When there were more than two arms evaluated in a study, for example, aqueous chlorhexidine versus alcoholic chlorhexidine versus aqueous povidone‐iodine, we set up separate pairwise comparisons as subgroups under the major comparison of chlorhexidine versus povidone‐iodine, as follows: aqueous chlorhexidine versus aqueous povidone‐iodine; and alcoholic chlorhexidine versus aqueous povidone‐iodine. In so doing, we halved the total number of participants and events in the povidone‐iodine group to avoid double‐counting.

Had we identified studies that assessed cost‐effectiveness, we planned to provide only a narrative review of their findings and not directly compare costs in studies using different units of measurement, due to the complexity of analysing cost‐effectiveness if different price‐years were used.

Subgroup analysis and investigation of heterogeneity

In this review, we created subgroups of comparisons based on the solution used, for example, a subgroup for chlorhexidine in aqueous solution versus povidone iodine in aqueous solution, and another subgroup for chlorhexidine in alcohol versus povidone‐iodine in aqueous solution.
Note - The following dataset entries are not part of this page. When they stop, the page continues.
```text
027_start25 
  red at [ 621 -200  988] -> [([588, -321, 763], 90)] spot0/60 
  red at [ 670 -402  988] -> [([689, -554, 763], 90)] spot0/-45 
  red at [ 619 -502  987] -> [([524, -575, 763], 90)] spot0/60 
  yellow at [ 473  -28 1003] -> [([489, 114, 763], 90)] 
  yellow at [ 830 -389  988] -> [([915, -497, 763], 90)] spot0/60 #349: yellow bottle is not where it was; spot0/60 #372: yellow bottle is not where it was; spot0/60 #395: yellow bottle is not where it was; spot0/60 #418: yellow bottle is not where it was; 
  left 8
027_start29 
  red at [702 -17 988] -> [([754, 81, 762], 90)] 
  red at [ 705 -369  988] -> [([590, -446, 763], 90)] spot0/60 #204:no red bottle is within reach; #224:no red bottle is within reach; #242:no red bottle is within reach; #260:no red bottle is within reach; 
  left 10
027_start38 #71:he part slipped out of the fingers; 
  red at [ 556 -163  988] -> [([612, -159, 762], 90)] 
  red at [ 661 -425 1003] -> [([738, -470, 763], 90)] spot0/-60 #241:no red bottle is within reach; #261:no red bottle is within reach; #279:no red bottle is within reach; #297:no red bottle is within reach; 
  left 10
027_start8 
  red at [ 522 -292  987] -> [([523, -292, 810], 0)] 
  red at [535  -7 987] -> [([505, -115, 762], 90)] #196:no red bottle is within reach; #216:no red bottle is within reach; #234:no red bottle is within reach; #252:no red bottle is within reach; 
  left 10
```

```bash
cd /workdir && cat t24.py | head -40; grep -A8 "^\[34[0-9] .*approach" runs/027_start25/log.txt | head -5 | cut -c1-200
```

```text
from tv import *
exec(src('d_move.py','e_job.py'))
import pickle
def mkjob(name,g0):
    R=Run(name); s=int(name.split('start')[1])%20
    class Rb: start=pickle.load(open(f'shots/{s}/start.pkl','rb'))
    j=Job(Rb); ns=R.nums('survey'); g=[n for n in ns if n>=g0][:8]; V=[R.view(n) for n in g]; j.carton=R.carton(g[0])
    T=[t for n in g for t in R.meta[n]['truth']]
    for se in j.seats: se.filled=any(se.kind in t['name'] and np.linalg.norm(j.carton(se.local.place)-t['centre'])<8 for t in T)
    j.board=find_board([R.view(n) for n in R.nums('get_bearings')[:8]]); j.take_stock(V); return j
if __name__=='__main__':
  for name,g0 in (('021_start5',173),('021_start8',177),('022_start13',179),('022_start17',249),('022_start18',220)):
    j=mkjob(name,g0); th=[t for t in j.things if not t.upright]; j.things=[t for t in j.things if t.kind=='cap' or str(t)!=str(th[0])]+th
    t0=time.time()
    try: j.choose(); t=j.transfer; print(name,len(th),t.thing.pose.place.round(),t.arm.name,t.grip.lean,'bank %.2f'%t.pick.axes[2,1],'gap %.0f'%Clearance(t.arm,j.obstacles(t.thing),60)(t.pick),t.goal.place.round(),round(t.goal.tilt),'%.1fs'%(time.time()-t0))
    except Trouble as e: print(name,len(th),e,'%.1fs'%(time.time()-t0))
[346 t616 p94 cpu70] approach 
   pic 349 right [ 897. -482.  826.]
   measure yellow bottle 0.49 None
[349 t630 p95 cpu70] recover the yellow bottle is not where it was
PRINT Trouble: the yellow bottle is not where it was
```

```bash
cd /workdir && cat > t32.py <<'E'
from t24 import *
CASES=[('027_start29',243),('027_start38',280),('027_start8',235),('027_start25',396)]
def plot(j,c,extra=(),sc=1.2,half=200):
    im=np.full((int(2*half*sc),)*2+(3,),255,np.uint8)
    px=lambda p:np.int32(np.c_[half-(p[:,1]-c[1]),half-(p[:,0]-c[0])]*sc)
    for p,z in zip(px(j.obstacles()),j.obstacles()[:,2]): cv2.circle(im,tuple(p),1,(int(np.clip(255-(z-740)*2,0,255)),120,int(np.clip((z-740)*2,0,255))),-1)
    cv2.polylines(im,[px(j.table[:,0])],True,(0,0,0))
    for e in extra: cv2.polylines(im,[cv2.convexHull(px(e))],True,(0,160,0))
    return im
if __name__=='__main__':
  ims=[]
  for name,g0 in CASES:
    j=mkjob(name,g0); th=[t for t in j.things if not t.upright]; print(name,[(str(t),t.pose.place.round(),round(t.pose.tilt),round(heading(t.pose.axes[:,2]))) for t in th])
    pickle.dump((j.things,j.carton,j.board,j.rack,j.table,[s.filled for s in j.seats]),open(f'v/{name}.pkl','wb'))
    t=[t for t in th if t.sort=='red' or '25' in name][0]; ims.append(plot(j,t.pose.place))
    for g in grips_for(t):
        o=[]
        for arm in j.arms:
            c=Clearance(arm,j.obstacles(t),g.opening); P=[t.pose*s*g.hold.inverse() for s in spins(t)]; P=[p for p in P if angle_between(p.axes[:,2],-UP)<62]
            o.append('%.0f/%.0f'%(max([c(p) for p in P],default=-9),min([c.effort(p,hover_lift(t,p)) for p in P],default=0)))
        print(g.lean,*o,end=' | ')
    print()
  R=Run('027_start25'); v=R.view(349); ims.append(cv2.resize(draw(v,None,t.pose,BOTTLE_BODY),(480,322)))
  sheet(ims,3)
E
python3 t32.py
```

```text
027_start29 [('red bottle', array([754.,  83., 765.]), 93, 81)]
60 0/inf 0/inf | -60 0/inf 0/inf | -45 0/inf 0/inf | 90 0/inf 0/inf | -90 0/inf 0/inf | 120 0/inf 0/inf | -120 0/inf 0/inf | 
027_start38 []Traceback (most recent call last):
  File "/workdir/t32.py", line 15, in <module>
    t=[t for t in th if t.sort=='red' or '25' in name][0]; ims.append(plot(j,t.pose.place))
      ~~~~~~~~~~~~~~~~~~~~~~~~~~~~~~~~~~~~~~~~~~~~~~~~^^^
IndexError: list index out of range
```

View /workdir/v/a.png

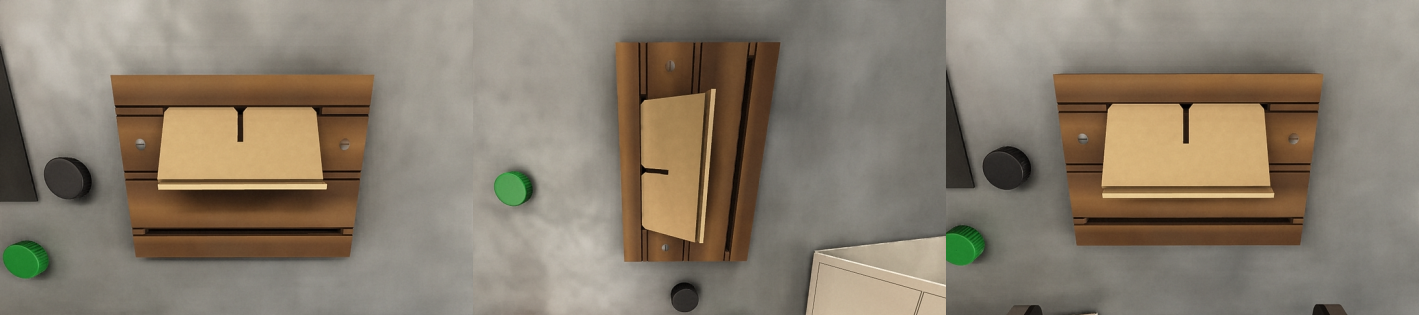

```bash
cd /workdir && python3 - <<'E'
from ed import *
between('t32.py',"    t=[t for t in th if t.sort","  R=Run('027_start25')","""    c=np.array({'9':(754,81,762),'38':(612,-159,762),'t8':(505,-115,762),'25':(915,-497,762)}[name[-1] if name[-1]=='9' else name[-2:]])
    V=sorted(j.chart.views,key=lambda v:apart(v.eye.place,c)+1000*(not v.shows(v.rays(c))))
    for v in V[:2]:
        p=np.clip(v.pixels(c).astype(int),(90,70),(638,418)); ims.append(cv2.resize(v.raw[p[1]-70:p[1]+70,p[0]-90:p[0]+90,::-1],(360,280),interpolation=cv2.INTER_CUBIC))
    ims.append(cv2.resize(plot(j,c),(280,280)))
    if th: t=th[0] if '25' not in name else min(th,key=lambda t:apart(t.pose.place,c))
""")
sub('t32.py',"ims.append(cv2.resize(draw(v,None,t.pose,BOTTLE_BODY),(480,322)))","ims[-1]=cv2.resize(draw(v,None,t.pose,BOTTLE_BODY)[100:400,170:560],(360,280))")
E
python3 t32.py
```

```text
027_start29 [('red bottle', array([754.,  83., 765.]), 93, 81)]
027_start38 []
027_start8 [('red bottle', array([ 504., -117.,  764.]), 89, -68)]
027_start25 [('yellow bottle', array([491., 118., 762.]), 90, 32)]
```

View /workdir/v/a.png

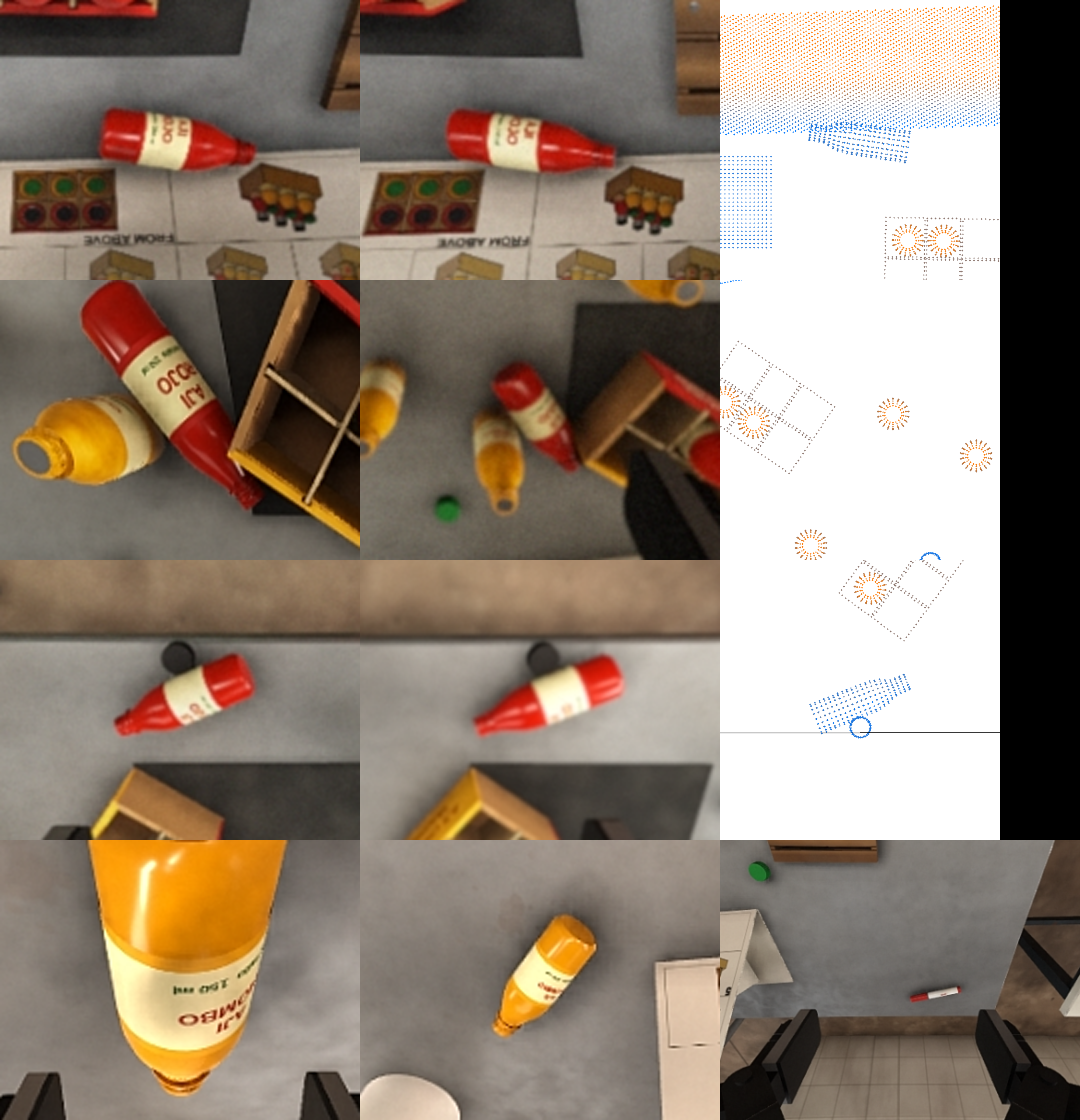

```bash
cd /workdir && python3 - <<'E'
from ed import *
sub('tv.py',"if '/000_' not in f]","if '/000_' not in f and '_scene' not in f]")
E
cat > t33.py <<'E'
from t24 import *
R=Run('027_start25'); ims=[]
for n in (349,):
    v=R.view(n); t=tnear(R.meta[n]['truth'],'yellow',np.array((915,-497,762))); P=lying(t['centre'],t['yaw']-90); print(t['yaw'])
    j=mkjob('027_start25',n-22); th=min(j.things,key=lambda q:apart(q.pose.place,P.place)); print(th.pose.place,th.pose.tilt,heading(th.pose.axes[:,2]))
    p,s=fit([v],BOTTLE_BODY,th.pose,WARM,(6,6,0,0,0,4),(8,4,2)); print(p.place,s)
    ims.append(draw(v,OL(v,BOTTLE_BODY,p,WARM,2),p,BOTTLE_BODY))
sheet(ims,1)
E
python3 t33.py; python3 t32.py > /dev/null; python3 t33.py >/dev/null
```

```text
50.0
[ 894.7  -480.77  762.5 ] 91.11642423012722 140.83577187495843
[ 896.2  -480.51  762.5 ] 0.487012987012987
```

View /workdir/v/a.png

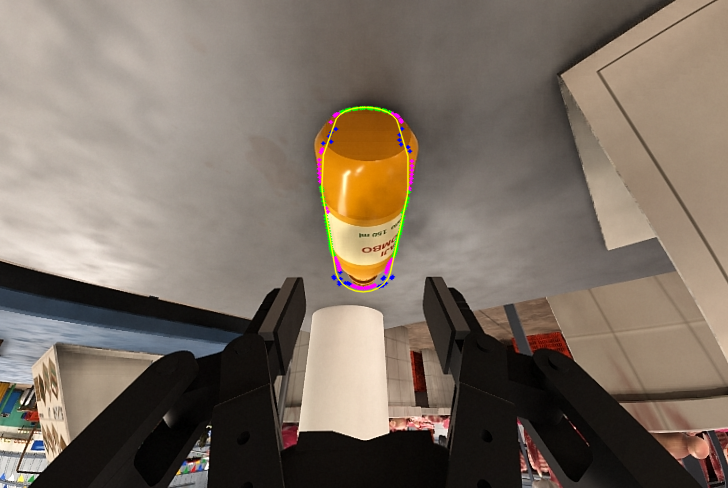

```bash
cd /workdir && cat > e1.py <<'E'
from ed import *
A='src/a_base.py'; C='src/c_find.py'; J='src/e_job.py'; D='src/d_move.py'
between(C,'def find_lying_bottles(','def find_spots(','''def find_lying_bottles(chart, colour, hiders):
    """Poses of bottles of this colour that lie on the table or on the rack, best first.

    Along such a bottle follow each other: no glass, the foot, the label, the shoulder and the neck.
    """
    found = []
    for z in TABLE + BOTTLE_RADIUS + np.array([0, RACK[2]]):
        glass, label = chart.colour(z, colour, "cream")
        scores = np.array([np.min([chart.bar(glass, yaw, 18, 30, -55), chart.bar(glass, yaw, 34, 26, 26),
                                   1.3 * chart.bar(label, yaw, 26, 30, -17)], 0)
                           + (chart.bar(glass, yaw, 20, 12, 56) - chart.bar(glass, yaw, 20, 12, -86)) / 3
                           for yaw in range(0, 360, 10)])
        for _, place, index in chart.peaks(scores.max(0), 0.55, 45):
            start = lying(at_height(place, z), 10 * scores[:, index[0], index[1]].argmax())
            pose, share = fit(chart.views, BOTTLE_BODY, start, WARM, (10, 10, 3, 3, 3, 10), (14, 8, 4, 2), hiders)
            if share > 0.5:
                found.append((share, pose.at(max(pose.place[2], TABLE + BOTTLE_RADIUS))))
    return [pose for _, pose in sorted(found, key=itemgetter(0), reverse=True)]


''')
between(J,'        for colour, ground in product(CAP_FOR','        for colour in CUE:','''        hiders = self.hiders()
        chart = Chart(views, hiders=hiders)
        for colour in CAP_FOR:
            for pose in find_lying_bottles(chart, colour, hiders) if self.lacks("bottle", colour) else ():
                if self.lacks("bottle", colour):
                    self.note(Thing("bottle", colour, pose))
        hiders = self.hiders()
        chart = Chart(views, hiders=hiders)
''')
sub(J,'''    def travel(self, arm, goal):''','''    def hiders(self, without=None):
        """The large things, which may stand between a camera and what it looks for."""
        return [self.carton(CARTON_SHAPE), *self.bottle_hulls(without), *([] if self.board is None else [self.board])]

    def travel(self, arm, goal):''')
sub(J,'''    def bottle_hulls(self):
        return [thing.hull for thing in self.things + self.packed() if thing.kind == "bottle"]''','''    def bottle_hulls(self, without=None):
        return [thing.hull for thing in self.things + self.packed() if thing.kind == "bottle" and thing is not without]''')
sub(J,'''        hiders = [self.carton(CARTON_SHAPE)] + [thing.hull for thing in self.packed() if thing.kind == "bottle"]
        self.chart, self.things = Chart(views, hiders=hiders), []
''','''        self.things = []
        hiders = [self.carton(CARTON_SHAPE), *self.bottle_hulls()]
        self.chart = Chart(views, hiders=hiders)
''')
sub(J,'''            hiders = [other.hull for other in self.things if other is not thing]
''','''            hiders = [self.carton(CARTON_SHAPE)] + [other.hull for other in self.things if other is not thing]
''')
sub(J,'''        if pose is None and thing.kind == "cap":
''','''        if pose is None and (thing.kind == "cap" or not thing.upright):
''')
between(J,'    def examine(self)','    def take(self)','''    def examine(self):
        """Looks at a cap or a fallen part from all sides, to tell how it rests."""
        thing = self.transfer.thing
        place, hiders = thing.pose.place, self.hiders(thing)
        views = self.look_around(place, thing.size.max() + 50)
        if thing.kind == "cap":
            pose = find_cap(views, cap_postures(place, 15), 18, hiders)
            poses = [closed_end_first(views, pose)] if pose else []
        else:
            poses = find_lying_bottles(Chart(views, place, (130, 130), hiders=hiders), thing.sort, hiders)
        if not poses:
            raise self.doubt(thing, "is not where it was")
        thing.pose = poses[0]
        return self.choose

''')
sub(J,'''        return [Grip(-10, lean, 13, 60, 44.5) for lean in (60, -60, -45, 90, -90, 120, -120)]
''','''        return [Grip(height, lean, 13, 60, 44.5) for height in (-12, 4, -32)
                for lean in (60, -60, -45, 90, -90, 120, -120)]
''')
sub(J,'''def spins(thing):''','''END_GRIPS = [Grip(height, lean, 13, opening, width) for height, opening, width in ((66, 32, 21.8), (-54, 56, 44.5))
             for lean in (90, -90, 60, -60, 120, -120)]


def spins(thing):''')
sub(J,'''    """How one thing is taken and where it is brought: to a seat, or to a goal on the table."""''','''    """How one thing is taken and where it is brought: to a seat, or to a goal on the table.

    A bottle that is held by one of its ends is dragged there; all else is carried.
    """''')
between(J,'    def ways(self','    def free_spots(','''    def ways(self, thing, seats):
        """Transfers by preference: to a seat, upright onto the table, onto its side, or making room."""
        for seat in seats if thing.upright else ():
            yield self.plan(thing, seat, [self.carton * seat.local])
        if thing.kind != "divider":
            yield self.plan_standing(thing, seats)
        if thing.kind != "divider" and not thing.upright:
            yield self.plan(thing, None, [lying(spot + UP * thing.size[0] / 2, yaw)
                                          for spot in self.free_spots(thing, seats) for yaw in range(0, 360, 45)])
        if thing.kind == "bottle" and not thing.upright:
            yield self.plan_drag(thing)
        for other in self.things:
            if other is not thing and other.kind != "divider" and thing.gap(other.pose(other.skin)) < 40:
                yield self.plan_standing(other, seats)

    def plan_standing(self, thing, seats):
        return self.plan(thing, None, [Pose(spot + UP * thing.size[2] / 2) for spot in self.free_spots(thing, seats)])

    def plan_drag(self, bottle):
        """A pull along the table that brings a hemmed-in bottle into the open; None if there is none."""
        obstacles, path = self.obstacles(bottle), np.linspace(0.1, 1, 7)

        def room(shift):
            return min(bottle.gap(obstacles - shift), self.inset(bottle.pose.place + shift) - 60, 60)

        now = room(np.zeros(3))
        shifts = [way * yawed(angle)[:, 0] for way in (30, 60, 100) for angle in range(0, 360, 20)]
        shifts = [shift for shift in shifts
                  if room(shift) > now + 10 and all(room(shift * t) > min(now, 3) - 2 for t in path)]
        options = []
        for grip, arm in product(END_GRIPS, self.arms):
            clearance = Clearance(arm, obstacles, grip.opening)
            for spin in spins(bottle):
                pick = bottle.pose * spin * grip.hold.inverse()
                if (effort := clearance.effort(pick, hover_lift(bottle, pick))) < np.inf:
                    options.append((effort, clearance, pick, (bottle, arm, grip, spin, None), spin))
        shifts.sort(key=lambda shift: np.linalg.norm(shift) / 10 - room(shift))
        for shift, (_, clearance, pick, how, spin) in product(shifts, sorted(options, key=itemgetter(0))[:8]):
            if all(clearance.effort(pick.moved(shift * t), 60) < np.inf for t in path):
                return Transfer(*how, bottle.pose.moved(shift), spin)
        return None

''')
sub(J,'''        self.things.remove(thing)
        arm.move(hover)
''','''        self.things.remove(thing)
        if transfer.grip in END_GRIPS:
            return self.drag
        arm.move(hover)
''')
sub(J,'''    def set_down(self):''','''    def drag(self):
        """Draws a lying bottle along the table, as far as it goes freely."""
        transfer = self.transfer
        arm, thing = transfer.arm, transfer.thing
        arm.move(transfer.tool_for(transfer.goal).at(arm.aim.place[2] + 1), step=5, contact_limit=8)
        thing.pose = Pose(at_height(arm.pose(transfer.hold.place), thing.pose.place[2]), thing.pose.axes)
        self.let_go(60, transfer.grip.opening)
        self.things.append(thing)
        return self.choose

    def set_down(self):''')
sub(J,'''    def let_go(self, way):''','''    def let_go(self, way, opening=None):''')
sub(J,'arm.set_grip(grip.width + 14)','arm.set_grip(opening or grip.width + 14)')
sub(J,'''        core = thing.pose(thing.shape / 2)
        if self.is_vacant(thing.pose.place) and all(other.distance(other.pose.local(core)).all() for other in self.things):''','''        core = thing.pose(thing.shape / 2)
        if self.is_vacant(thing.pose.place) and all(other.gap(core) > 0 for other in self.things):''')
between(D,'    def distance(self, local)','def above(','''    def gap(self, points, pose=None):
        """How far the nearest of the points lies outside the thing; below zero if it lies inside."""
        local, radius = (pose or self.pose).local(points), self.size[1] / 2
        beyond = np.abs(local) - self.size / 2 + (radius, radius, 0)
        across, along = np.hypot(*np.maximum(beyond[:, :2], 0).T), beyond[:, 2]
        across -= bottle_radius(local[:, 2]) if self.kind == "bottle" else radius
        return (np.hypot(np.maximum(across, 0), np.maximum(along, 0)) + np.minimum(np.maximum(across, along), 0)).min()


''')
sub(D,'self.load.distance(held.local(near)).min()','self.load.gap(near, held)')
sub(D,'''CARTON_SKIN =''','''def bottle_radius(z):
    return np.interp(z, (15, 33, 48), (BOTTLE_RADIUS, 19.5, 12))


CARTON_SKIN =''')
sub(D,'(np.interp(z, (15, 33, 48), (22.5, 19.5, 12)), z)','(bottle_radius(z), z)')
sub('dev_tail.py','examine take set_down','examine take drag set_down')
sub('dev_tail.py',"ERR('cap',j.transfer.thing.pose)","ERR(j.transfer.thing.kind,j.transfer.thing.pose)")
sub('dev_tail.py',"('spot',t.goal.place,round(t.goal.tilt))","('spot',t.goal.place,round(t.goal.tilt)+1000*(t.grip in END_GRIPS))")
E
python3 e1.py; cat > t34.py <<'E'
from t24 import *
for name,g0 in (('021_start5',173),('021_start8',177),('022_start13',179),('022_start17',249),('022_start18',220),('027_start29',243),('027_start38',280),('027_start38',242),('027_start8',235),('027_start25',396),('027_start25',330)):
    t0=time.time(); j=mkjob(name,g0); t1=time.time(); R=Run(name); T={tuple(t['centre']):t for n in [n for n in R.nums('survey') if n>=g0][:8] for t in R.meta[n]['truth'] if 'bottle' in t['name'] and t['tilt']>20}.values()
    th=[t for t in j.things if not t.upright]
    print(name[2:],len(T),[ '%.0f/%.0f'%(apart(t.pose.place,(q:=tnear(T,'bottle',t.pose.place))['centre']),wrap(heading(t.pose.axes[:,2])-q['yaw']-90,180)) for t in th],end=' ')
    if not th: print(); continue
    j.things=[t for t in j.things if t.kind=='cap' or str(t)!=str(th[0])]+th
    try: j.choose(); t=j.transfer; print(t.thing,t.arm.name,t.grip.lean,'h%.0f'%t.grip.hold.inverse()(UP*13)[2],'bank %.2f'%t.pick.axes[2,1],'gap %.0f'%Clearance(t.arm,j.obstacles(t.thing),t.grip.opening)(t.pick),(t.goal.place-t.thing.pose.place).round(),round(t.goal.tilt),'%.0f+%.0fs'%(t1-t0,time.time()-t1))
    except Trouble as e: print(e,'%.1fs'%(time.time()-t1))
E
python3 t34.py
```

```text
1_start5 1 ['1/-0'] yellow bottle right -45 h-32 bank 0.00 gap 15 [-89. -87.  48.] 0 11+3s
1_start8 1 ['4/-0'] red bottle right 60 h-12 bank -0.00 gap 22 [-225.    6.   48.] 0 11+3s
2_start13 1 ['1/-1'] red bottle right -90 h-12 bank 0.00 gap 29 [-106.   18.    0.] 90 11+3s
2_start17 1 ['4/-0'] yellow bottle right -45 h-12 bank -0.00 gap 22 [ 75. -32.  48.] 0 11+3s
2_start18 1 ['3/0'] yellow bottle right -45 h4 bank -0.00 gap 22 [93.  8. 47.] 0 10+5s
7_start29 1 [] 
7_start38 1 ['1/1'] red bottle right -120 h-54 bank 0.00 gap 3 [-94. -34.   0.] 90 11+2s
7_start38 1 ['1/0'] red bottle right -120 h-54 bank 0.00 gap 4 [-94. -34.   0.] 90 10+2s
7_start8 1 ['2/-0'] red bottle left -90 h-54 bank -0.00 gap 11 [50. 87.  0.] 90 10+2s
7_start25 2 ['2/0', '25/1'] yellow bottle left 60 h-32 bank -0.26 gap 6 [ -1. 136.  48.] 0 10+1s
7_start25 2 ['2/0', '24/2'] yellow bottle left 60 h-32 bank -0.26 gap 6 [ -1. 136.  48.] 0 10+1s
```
Had data been available, we would have carried out the following subgroup analyses:

1. Short term CVCs (less than 10 days) versus longer term CVCs (10 days or more)

2. CVCs with antimicrobial modifications (antimicrobial impregnation, cuffs, hubs) versus CVCs with no antimicrobial modifications

3. Studies undertaken in paediatric patients versus adult patients

4. Studies undertaken in different patient populations with different levels of care (intensive care patients, oncology patients, renal patients and patients in general medical or surgical wards)

5. Studies undertaken with co‐interventions (e.g. sepsis prevention bundle) versus studies done without co‐interventions

6. Studies that used rigorous criteria (e.g. as outlined in Pagani 2008) for determining catheter‐related infections versus studies that used more liberal criteria.

Sensitivity analysis

We performed the following sensitivity analyses.

1. Best‐ and worst‐case scenarios to assess the impact of missing data, as described in the section 'Dealing with missing data'.

2. Including and excluding studies with unclear and high risks of selection bias, namely, studies with unclear or high risk for random sequence generation, allocation concealment or both.

Had sufficient data been available, we would have performed additional sensitivity analyses to include and exclude studies with methodological issues other than selection bias, such as a lack of blinding to the participants, caregivers or investigators, or where blinding was unclear.